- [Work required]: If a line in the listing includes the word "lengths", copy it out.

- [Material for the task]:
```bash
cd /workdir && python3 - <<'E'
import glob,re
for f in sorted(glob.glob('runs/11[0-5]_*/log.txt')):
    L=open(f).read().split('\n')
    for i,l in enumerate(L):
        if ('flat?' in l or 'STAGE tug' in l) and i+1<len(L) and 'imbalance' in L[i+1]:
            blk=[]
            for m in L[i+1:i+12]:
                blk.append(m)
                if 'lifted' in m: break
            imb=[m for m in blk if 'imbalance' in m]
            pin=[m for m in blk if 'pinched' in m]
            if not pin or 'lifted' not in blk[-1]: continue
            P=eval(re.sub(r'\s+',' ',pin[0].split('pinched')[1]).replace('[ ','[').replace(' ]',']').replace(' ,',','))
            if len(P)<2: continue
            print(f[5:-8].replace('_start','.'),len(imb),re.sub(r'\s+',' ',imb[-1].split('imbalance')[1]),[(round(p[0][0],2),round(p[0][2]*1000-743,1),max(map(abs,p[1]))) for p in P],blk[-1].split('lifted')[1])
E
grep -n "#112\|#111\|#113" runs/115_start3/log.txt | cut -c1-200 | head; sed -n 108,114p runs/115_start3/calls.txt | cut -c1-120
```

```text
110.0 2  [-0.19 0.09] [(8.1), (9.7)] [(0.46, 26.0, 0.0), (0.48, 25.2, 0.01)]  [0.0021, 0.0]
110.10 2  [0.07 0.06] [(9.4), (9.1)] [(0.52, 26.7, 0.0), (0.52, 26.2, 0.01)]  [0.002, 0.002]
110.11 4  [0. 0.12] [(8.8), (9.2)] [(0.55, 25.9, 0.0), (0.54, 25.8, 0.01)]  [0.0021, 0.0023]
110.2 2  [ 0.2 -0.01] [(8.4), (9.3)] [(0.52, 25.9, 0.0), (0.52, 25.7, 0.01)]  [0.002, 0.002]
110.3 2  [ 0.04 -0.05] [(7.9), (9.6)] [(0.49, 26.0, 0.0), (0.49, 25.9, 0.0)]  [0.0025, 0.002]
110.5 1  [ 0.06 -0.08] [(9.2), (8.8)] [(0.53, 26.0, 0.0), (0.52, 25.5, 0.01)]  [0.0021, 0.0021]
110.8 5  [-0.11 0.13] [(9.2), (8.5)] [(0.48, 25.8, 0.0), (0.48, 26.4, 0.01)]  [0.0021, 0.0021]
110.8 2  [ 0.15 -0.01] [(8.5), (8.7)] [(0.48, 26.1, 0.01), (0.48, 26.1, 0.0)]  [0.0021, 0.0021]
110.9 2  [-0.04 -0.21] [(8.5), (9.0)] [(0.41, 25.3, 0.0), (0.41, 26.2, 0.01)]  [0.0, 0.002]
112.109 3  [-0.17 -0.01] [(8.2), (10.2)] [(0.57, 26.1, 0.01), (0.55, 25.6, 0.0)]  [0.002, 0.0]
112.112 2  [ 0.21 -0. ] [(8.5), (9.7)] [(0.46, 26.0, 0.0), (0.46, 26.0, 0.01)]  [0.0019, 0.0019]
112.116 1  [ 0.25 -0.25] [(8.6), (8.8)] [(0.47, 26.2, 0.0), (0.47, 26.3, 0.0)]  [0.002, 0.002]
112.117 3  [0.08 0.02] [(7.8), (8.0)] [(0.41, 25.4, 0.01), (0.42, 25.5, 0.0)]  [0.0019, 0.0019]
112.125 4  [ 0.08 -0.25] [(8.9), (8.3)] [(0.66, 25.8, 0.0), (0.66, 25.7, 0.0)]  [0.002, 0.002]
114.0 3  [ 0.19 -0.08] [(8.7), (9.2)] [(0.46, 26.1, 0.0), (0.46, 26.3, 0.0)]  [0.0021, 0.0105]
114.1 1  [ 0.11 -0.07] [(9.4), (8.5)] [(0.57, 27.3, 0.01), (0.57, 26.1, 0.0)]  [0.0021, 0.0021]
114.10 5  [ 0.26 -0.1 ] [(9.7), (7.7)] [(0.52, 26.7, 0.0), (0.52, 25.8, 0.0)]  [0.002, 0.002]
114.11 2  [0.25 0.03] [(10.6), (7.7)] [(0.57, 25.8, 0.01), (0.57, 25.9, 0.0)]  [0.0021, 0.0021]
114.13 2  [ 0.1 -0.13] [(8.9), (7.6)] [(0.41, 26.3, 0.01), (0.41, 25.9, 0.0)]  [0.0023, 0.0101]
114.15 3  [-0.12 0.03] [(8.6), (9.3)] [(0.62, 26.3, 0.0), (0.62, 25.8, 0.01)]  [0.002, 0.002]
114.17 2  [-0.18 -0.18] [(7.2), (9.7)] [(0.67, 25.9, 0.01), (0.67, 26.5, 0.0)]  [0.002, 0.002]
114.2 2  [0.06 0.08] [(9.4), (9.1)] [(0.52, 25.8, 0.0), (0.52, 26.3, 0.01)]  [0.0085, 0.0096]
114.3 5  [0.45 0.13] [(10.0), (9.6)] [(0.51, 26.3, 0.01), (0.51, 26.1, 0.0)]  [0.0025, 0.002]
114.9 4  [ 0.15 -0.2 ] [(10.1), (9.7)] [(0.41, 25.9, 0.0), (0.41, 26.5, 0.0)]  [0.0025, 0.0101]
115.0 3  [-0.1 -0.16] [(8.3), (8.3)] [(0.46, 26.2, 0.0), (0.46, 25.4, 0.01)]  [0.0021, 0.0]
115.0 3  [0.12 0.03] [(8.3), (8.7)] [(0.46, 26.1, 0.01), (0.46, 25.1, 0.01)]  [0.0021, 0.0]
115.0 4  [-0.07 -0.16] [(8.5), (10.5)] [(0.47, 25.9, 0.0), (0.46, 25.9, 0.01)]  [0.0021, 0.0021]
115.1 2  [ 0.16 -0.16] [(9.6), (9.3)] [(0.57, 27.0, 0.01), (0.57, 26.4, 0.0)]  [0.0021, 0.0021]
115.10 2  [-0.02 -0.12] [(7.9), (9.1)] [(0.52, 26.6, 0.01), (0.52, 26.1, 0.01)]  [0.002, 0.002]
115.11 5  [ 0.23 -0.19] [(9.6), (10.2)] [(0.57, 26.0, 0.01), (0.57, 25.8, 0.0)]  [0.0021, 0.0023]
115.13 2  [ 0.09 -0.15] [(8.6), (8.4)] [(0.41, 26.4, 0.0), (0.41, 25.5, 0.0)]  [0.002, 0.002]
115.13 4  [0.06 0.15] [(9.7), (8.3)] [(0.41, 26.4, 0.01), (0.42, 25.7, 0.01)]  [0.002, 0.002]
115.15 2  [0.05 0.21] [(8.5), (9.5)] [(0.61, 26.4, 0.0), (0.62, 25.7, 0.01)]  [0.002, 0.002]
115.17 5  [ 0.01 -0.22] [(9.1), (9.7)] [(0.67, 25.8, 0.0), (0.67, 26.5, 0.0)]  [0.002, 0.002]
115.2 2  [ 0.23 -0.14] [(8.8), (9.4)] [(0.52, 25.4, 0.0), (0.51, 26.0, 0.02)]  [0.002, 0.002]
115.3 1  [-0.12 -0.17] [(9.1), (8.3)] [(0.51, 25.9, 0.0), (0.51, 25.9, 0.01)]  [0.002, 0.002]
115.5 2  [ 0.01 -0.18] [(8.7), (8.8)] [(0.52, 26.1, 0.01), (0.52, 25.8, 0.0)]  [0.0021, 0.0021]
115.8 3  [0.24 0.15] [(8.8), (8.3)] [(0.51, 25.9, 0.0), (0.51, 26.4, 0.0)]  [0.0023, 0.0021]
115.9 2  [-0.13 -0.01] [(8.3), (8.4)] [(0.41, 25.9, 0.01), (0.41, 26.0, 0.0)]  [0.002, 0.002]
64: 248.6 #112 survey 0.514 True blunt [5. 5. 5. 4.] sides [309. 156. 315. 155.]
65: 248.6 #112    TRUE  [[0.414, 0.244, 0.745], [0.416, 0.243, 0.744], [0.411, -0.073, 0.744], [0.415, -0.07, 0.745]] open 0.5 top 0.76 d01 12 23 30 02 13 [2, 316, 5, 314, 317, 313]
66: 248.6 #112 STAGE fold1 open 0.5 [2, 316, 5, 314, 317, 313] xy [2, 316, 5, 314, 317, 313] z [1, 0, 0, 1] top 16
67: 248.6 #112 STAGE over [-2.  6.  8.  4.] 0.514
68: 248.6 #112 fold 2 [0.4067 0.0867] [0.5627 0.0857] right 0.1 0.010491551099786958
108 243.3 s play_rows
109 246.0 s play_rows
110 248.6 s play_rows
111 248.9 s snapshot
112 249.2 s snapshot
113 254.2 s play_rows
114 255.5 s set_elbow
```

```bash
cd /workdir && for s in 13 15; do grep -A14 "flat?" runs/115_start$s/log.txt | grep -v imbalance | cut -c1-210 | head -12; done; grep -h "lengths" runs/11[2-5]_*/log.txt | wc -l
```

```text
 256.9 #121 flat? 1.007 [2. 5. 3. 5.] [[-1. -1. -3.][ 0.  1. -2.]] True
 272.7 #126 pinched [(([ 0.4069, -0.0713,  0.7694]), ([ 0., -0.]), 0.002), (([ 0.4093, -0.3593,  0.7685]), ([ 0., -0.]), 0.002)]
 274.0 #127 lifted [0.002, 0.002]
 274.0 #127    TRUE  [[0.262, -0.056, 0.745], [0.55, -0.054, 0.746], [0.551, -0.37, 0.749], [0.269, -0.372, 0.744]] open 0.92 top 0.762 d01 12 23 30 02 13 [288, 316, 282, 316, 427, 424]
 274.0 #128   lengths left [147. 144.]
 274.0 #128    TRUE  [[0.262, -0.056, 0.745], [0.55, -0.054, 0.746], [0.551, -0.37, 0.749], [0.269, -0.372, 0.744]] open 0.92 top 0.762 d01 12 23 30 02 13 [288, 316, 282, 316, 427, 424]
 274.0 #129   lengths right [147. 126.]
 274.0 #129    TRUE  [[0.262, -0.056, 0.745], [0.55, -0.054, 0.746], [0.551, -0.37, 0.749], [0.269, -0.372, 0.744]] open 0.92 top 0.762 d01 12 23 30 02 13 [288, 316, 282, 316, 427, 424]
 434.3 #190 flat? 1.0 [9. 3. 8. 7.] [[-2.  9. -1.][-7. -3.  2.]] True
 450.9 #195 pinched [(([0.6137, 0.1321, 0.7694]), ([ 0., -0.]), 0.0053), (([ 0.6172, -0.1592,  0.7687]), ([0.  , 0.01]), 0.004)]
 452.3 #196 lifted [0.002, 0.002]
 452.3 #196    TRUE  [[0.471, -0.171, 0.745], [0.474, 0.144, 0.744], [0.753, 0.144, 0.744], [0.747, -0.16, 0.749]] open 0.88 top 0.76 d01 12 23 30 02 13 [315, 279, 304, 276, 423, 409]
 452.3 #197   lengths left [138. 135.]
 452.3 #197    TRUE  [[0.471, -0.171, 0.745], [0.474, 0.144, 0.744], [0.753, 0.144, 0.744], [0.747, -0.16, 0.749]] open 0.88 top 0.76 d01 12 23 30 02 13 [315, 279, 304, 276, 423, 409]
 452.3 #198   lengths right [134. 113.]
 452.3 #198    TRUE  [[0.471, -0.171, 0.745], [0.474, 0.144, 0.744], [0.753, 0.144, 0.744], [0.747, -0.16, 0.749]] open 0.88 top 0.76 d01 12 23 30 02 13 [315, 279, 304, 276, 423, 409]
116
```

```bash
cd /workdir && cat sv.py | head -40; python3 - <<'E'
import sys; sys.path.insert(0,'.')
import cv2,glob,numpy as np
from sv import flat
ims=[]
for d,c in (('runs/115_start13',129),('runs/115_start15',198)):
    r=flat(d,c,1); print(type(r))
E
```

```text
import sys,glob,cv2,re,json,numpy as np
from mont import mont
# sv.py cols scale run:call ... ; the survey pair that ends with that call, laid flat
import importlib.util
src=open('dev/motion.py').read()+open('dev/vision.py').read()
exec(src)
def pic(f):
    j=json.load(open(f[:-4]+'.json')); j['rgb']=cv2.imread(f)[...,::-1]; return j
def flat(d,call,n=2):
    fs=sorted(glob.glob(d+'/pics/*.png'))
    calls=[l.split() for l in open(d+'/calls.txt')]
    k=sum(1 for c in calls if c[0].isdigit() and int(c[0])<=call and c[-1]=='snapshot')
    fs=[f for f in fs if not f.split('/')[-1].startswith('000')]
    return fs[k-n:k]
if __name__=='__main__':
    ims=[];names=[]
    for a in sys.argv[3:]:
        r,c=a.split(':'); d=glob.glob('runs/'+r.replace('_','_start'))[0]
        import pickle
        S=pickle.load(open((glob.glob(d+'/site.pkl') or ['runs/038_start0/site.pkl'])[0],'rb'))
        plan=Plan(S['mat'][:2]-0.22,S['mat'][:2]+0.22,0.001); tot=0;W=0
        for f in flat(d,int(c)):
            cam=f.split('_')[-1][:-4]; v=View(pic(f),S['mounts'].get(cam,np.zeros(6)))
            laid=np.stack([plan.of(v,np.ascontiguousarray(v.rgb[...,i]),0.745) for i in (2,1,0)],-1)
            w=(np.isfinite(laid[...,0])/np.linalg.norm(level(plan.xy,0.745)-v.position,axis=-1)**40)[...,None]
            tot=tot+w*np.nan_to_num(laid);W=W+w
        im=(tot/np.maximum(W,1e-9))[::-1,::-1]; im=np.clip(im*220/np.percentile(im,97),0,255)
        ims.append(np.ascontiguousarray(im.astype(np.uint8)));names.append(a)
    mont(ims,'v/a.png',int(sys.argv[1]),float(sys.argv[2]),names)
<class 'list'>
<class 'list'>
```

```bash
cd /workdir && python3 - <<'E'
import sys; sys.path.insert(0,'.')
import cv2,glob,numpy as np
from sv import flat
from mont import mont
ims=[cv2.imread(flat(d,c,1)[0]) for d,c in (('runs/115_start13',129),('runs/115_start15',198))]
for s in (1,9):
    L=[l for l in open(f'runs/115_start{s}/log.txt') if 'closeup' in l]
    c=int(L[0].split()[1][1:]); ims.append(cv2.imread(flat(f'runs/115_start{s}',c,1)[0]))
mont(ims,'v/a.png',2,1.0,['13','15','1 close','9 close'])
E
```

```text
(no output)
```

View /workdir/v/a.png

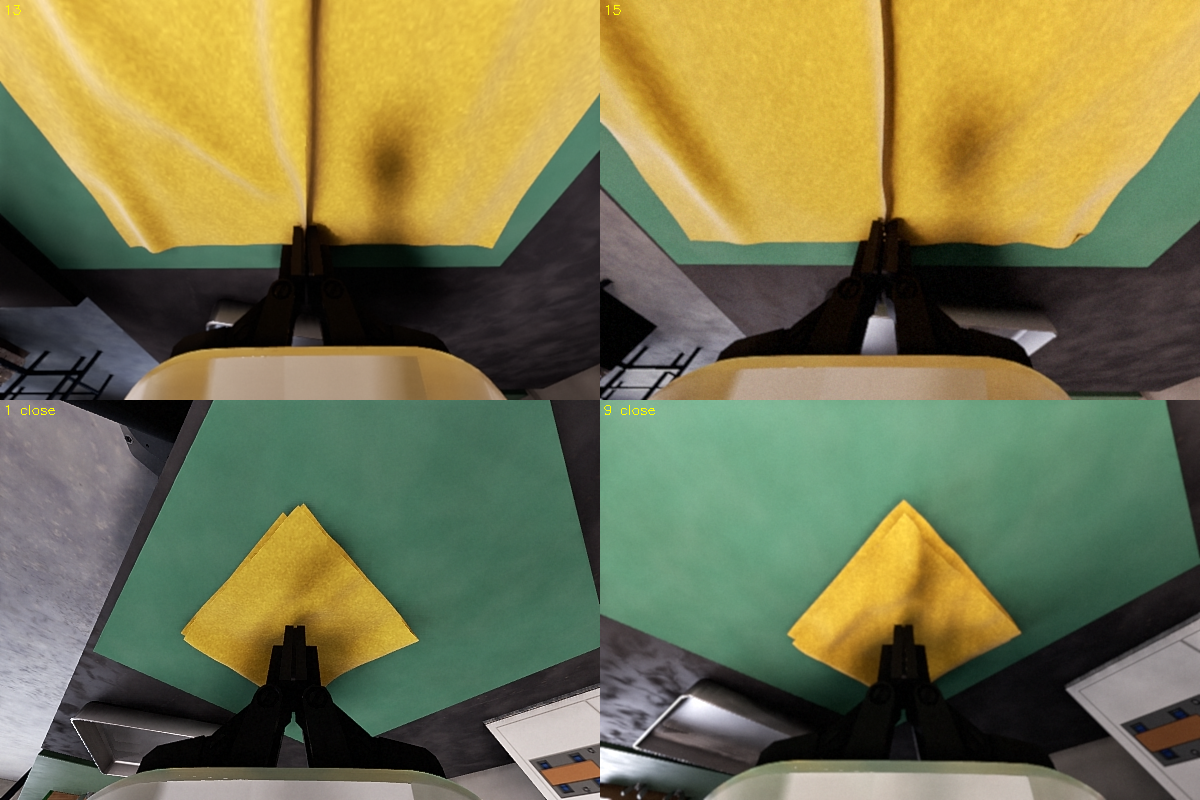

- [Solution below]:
cd /workdir && for s in 13 15; do grep -A14 "flat?" runs/115_start$s/log.txt | grep -v imbalance | cut -c1-210 | head -12; done; grep -h "lengths" runs/11[2-5]_*/log.txt | wc -l
 274.0 #128   lengths left [147. 144.]
 274.0 #129   lengths right [147. 126.]
 452.3 #197   lengths left [138. 135.]
 452.3 #198   lengths right [134. 113.]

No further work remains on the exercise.